Pyramids by Bribe
From Around the world in 120 days. Cool. Let's go. in Giza, Egypt on Jul 24 '07
We got a late start the next morning--the late night didn't help--and it was well into the afternoon when we decided to see the pyramids of Giza. We caught a cab--one of the few honest cab drivers in Egypt, and proceeded to get the run down on the best places for kofta (kebabs made from ground meat). The driver stopped and bought us water--on him--and I ate some prickly pear--common on the streets in Cairo. By the time we wove our way to Giza the pyramids were closed, but this was not something we learned until a couple "tour guides" had tried to wrestle our door open, while the car was moving, causing a giant shouting match to erupt while our driver slammed his door on the invaders' legs. A touch scary, plenty exciting, we finally confirmed the pyramids were closed and found instead guides who would take us on horseback to the pyramids, bribing the police as we went so that we could enter despite the time. I'm comfortable on horseback but it was new for some of the others, and Sarah's horse was malnourished and kept collapsing, literally, which must have been scary. We were dressed up in Arab headdresses before we got there (they were a "gift" while the sodas were ten times normal price...also a gift until they had been drunk), and then made our way across the dunes. The pyramids lift from a sea of development that laps their one edge, but there they are--magnificent, breathtakingly grand and large. We caught the sunset, and as the sky turned dusky and orange a hundred minaret calls from Cairo called out the evening prayers and, alone for a moment on horseback the instant was hauntingly beautiful, enchanting, timeless and with me even now.

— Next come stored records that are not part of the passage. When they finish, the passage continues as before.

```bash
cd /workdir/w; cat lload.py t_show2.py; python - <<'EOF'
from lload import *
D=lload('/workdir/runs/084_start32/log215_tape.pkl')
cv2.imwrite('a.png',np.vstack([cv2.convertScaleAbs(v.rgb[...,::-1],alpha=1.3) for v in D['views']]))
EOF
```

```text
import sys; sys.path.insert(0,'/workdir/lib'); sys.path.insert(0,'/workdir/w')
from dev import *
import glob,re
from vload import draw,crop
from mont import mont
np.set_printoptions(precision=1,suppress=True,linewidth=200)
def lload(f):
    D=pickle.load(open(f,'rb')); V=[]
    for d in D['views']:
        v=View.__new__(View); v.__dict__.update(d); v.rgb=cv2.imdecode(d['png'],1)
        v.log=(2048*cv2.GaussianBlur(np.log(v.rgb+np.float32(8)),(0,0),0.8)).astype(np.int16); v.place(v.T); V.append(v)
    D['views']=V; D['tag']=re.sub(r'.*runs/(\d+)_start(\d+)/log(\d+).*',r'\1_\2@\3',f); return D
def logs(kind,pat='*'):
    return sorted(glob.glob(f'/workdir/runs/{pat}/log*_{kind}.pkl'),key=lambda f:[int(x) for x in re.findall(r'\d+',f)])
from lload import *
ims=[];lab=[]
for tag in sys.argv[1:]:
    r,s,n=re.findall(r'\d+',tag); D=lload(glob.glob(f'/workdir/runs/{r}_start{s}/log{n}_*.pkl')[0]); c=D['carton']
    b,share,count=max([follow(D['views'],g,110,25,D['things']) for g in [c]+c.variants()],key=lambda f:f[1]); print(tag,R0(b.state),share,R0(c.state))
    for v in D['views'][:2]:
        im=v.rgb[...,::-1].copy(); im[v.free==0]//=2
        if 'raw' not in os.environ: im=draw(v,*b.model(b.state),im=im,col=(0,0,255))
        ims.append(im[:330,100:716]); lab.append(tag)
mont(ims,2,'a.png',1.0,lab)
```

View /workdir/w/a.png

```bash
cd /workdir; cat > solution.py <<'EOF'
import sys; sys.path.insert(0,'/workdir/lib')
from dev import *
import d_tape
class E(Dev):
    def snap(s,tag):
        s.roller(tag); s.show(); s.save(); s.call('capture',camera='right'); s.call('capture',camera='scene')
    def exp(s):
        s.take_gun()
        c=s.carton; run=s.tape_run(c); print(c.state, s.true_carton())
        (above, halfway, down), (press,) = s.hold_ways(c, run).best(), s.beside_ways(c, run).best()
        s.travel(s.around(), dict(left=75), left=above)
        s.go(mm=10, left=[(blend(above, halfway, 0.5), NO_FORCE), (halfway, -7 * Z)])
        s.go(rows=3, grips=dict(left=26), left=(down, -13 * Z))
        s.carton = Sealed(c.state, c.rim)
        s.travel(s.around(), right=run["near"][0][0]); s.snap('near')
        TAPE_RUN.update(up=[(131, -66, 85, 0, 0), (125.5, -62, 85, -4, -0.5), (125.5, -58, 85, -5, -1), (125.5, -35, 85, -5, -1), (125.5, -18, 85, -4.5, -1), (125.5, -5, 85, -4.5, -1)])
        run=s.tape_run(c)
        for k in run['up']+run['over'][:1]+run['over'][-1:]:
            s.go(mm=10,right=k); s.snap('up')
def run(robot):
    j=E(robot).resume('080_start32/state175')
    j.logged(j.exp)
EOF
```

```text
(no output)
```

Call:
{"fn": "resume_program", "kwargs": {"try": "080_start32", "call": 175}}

It was as if we were Lawrence of Arabia, and it was a true adventure--on the way we met a camel named Michael Jackson, realized our guide had one brown eye and one blind blue eye, learned that the Sphynx's nose is in the British Museum (the thieving bastards have all sorts of colonial plunder still tucked away in their dark basements), and my stirrup broke--giving me the chance to gallop stirrupless with bribed police as an audience.
Then the horse collapsed and another fight erupted
Arriving in Giza it was dark and scary--the locals don't like horses going down their alleys and we almost got caned by a less than pleasant man. At last we got back to the hotel, and Anant, his friend Ayran, and I found an Indian restaurant run by the Oberoi--imagine that--and gorged on perfect butter chicken and lassis. Not Egyptian, but wonderful.
Later, while the others had a sleep, Anant and I went back to the casinos and caught a straight flush that paid forty to one, and we turned our collective forty dollars into two hundred. I'm not one to gamble--I hate seeing my hard-earned money go fast to no end, but in moderation, with a reasonable upper bound, which I could lose without being upset, it can be fun. Once we caught our good cards we cashed out. We were rolling high and beating the house and both of us knew it wasn't going to go on forever, so we quit while we were quite ahead.
Ahead, full, and happy, one ancient wonder under our belts.